Alpina 8-9/2002
N'en déplaise aux intellectuels purs, le monde des idées et celui des
objets ont de tout temps partie liée. La découverte d'objets usuels nous
apprend beaucoup sur la vision du monde et la manière de penser de telle
civilisation. Outre son rôle fonctionnel, s'il en a un, l'ustensile le plus
anodin reflète un art de vivre. Nous nous penchons ce mois-ci sur
l'artisanat dans la franc-maçonnerie. Le sujet est vaste si nous considérons
le nombre et la variété des réalisations en tout genre depuis le tournant
spéculatif du XVIIIe s., pour ne pas remonter plus loin dans le temps. Ce
thème, curieusement, ne suscite pas toujours l'engouement souhaité auprès
des maçons alors que nous travaillons dans des temples ornés d'objets dont
une partie relève assurément de l'artisanat le plus accompli. Peut-être
sont-ils trop proches de nous pour que nous les remarquions ? Il n'empêche, nous connaissons tous de fervents
collectionneurs qui écument brocantes, magasins d'antiquités, salles de
ventes, et ne regardent pas à la dépense lorsqu'il s'agit de s'offrir ce
dont ils rêvaient. En général ils n'exhibent pas leurs acquisitions, ils les
montrent aux happy few en se réservant à eux-mêmes le bonheur de contempler
et de dessiner à loisir les contours de leurs trouvailles, nimbées d'une
aura spéciale à leurs yeux et qui à force d'être aimées acquièrent une vie
en propre. Subtil est le rapport entre l'amateur et les pièces de sa
collection, une sorte de complicité s'établit dépassant la simple
matérialité. Il faut dire que les objets du monde maçonnique ont dans leur
majorité un attrait à part. On s'en rend compte lors des visites de loges.

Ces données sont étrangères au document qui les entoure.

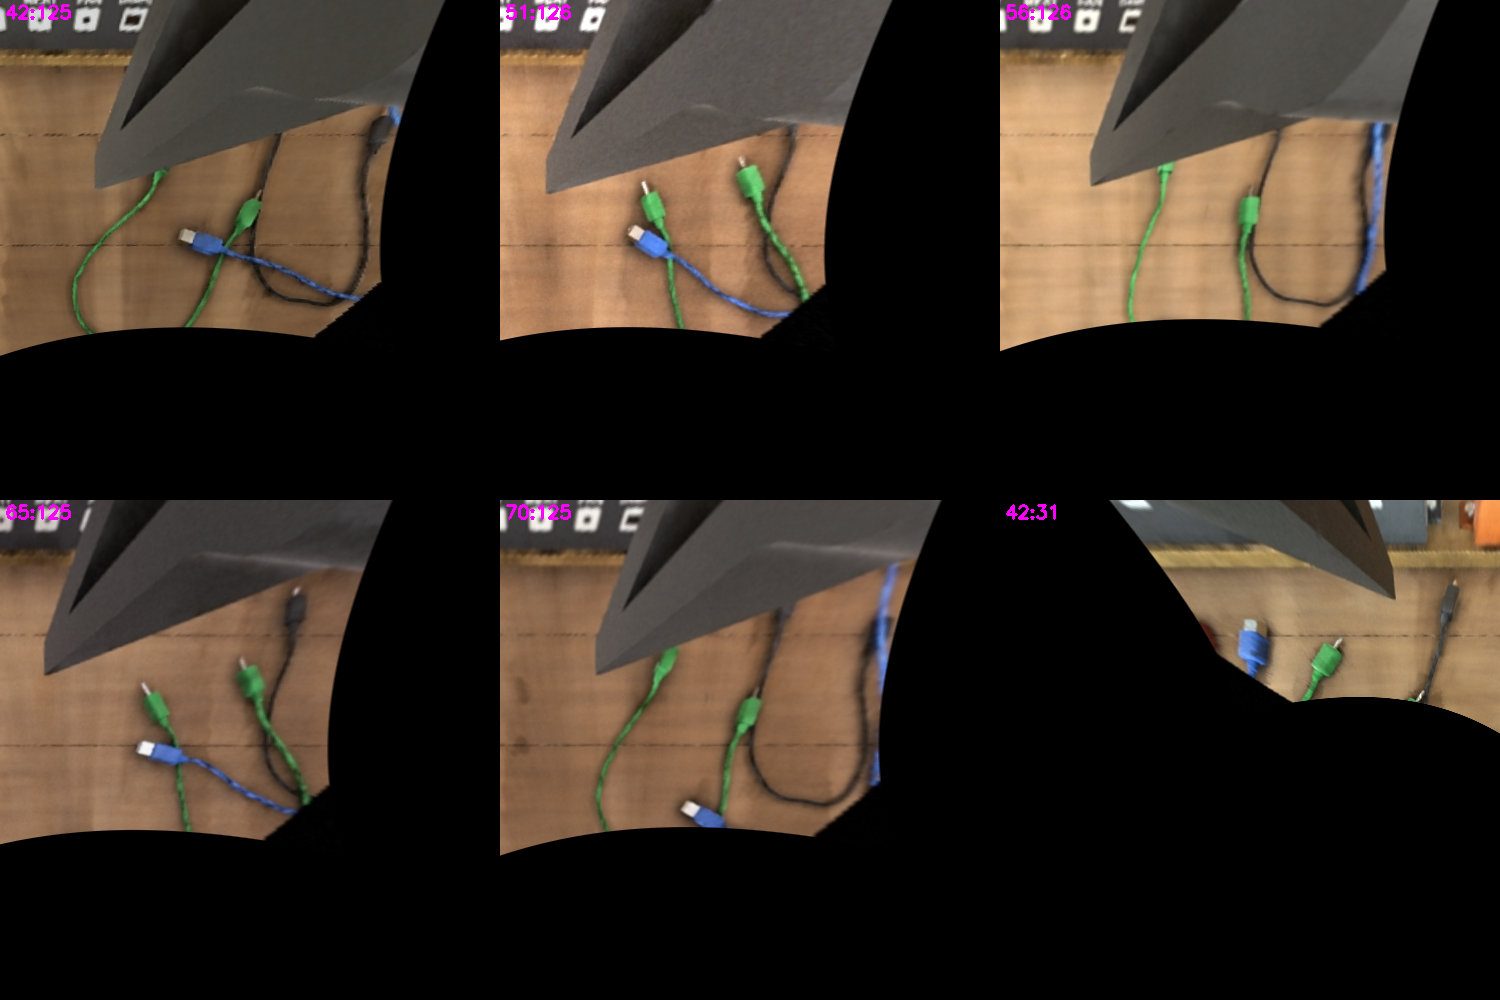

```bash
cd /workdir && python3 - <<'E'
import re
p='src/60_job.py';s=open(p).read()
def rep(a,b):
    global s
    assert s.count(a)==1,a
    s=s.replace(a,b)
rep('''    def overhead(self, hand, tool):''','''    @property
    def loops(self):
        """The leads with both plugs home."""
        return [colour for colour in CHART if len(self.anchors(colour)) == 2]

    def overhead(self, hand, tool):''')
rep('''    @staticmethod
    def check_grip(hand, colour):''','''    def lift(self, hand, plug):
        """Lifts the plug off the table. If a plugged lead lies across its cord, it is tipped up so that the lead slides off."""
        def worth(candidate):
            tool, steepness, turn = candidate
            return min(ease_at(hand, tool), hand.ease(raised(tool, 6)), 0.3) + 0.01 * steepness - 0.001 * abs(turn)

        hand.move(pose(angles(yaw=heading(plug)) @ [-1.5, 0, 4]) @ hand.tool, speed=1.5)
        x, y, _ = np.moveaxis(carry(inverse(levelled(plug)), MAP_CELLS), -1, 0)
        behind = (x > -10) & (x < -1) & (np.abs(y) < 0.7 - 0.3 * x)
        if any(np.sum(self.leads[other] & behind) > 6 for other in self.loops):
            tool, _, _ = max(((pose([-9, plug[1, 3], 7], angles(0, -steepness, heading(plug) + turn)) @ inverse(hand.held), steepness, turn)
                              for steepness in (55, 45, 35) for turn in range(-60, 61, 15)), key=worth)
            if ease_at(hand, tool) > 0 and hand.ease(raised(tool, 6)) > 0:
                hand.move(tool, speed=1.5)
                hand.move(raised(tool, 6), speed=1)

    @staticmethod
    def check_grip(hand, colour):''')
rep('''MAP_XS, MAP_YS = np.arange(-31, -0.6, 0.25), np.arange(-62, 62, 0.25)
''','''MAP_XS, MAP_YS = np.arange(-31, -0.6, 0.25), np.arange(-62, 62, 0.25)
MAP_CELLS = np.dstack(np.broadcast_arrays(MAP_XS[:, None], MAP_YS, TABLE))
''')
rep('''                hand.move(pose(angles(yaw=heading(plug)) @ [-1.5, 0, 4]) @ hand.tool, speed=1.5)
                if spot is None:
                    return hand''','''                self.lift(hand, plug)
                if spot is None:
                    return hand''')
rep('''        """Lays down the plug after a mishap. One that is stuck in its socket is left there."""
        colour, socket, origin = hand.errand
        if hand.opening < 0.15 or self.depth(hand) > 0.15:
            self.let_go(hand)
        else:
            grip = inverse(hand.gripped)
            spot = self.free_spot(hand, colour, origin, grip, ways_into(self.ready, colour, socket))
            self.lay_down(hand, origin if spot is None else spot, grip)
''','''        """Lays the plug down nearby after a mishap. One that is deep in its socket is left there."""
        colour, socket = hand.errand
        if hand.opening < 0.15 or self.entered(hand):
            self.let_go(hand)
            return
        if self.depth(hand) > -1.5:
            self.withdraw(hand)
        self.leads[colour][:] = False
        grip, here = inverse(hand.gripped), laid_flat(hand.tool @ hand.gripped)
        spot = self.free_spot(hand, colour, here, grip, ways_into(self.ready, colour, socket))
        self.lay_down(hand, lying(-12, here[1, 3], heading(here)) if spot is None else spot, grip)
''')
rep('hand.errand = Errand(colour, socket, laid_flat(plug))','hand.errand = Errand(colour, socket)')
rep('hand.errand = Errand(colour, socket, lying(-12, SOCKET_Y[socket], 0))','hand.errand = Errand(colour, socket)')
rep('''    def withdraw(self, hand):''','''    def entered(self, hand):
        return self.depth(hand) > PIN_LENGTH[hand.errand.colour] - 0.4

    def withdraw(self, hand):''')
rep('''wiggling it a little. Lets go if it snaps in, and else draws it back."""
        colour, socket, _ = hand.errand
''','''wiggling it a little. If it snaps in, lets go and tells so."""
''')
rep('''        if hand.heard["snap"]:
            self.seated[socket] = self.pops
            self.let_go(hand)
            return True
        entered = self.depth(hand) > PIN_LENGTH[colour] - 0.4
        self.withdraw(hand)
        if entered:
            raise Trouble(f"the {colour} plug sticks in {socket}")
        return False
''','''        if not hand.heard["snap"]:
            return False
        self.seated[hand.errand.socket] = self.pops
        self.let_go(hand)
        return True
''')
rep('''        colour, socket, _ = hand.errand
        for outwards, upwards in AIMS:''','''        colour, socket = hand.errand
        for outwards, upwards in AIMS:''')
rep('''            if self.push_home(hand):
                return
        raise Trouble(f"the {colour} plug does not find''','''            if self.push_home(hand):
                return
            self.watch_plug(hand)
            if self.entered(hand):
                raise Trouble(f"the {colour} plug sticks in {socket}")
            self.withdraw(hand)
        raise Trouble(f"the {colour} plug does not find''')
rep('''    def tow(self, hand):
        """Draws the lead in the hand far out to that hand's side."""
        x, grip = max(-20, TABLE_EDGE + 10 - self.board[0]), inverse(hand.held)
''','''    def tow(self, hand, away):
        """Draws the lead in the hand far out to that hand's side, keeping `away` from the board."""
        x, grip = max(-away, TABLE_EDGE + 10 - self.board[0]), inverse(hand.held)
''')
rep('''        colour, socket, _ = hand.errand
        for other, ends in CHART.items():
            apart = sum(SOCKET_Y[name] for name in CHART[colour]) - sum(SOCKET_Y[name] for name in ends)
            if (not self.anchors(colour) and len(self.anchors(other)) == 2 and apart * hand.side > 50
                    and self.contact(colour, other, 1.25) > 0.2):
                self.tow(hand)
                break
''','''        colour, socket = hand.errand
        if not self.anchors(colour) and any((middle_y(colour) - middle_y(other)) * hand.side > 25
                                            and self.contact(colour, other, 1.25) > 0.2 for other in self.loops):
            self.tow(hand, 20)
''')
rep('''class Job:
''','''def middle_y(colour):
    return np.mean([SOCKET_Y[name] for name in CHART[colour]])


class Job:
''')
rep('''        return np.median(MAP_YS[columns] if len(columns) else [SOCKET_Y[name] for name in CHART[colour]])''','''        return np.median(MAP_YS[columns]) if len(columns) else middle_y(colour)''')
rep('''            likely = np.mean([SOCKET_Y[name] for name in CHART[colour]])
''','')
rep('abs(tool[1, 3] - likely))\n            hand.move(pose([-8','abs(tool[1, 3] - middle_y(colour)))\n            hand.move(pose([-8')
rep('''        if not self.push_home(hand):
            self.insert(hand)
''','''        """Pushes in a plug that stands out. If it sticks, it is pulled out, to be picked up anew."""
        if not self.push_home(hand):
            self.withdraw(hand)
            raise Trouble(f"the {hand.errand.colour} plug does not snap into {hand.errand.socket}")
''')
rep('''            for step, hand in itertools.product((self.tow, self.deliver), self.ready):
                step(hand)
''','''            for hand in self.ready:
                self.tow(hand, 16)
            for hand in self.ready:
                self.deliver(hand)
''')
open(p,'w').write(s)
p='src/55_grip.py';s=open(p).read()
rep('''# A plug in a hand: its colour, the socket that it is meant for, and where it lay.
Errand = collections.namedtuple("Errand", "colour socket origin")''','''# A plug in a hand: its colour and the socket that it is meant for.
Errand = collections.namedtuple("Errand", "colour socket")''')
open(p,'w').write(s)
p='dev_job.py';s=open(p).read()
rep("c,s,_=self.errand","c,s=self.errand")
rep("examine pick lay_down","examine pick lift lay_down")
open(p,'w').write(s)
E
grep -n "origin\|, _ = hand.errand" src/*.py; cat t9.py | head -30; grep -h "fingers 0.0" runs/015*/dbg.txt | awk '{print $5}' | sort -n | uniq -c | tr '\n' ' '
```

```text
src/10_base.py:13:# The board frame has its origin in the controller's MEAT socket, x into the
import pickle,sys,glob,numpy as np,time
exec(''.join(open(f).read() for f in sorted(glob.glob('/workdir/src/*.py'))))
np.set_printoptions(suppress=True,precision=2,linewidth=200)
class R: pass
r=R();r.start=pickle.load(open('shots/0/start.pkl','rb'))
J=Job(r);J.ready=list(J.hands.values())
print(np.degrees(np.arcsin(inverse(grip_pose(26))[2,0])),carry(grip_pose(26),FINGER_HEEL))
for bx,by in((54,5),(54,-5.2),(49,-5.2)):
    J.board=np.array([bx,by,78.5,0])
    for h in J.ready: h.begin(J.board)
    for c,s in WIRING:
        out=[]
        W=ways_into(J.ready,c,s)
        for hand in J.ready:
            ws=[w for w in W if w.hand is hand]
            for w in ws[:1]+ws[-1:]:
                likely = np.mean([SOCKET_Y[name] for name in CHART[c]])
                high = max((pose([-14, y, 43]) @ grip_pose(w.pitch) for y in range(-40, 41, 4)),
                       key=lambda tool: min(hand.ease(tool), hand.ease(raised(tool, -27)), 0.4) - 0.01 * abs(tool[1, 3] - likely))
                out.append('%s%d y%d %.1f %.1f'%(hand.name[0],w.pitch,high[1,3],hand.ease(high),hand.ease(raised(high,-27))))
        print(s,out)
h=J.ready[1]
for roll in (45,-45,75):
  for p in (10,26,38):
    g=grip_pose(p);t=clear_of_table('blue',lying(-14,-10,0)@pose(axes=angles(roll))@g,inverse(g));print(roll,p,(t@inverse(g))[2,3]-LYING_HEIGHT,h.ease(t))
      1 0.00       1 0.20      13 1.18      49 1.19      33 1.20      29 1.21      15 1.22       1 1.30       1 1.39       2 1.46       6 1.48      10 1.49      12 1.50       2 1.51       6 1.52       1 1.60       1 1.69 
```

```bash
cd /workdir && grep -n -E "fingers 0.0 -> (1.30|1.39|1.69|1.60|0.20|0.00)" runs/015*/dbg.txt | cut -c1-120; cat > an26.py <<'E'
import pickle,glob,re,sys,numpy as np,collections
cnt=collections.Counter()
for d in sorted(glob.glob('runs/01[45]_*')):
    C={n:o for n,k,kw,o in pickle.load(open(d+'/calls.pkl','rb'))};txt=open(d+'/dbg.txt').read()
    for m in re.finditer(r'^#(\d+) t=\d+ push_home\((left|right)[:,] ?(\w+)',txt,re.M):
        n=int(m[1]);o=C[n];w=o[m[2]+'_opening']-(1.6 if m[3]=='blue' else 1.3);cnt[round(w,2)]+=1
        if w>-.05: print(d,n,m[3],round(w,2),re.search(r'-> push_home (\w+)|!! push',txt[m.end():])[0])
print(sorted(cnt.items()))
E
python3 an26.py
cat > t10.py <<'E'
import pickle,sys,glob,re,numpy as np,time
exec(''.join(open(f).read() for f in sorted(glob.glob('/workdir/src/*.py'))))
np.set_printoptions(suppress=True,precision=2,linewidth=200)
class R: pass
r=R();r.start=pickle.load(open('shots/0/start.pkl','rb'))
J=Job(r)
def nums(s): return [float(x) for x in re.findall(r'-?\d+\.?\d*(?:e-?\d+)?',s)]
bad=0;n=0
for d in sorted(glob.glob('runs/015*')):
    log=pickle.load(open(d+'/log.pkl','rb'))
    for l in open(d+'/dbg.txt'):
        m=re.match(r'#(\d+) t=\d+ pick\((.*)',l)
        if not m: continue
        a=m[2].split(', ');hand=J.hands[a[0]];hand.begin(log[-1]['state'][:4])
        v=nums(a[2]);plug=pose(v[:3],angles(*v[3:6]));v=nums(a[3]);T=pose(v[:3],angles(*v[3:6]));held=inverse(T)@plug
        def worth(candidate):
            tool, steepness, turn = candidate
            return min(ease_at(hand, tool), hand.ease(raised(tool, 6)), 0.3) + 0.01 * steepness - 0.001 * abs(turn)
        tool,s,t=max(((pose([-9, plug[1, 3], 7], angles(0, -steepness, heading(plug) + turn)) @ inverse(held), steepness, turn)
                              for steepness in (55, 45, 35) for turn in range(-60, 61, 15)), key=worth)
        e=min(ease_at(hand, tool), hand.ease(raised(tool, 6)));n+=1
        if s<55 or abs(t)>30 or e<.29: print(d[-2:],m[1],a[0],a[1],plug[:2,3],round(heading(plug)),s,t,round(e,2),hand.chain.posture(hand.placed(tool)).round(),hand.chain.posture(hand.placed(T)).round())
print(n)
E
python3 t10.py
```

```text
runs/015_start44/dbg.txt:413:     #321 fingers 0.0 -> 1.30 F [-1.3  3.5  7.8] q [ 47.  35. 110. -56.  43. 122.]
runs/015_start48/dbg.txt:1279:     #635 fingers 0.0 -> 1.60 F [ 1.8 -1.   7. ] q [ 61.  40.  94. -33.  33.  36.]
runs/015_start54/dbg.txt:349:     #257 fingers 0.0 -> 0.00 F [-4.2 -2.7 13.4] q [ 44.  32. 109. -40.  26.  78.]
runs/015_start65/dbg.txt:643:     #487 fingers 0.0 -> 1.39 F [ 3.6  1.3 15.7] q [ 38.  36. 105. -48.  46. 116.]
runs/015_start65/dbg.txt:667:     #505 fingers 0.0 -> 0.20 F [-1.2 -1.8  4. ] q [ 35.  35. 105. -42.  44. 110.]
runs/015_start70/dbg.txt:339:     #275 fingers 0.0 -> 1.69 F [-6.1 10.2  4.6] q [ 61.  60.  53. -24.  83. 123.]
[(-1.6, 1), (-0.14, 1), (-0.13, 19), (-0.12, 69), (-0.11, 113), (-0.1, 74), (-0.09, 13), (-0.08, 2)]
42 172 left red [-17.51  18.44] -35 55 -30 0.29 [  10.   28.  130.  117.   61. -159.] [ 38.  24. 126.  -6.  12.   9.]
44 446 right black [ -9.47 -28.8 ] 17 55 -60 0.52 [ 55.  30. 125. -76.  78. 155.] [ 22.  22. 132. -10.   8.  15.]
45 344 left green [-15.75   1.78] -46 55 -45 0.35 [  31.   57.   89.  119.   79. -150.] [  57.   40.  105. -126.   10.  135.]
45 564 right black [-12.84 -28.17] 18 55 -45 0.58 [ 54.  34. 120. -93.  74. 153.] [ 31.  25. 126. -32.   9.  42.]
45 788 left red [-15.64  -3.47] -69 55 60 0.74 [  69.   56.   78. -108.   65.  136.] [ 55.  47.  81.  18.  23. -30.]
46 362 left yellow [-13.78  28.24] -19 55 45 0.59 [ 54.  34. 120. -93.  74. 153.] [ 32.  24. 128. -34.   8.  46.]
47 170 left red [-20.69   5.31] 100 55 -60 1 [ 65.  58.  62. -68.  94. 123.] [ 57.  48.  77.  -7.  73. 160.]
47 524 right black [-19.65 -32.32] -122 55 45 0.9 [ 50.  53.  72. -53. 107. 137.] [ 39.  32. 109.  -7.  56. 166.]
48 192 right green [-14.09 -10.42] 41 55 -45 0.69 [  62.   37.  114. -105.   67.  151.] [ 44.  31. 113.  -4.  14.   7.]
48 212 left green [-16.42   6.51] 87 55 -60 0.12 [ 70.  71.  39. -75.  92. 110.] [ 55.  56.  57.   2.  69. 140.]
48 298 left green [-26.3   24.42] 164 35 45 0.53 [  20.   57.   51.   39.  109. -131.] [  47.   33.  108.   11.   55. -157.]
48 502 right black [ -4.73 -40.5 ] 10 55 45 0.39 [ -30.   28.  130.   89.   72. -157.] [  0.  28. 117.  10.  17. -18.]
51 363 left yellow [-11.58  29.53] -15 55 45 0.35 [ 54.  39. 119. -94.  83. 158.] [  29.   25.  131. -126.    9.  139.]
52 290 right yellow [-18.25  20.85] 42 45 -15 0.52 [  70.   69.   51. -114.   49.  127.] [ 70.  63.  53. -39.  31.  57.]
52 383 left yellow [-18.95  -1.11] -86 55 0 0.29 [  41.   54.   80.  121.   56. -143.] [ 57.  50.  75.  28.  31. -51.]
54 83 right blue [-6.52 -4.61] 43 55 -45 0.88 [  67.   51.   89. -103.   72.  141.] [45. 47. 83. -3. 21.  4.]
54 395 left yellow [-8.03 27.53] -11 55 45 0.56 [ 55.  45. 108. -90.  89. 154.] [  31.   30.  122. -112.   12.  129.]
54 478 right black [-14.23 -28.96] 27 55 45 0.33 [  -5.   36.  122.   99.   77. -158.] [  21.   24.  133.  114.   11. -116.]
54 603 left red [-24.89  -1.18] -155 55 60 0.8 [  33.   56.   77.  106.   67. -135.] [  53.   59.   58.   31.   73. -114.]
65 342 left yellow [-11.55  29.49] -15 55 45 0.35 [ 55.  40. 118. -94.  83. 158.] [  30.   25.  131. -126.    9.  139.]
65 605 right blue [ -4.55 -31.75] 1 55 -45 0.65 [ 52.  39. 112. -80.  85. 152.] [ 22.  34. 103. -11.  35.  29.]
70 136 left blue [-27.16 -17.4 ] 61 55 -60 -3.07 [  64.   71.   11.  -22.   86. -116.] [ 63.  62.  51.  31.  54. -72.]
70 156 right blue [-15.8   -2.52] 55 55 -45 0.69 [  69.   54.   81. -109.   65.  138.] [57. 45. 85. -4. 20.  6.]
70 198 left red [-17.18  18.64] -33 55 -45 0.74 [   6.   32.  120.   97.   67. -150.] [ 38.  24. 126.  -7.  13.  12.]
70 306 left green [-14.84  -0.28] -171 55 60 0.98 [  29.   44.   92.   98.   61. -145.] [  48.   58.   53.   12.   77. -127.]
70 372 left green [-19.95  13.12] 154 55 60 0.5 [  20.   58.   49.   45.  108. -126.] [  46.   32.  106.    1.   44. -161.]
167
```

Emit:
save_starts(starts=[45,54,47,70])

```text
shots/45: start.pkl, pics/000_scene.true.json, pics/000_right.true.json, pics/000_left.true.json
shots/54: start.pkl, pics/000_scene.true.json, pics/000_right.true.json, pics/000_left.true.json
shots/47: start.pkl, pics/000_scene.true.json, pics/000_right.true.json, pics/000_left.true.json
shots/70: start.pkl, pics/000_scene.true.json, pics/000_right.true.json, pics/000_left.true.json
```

Chacune d'elles, même de dimension modeste, possède un espace où sont réunis
des témoignages concrets de son histoire, certains sont de merveilleuses
fabrications. Quant aux ateliers de nos principales villes suisses, ils
recèlent un ensemble d'objets qui à eux seuls méritent le déplacement. Notre
ravissement devant une mécanique de précision, un point de broderie, la
finesse d'une gravure dans un ivoire, une polychromie sur céramique, nous
ramène à l'enfance où l'on s'étonne de tout ce qui attire le regard.
D'autant que l'ingéniosité conceptuelle est souvent de mise. Il y eut et il
y a encore de grands manufacturiers, d'autres ont un rayon d'action limité à
une région; enfin, il y a les particuliers travaillant à domicile. Tous se
retrouvent autour de notre symbolique mais tous ne sont pas maçons, comme il
existe des chercheurs profanes. L'ampleur du phénomène déborde le cadre
maçonnique.
La meilleure occasion d'en connaître davantage nous est
offerte par l'exposition Le franc-maçon dans son habit de lumière qui a lieu
à Tours jusqu'au 8 septembre. Manifestation interobédientielle organisée à
l'initiative de l'Association des musées maçonniques européens.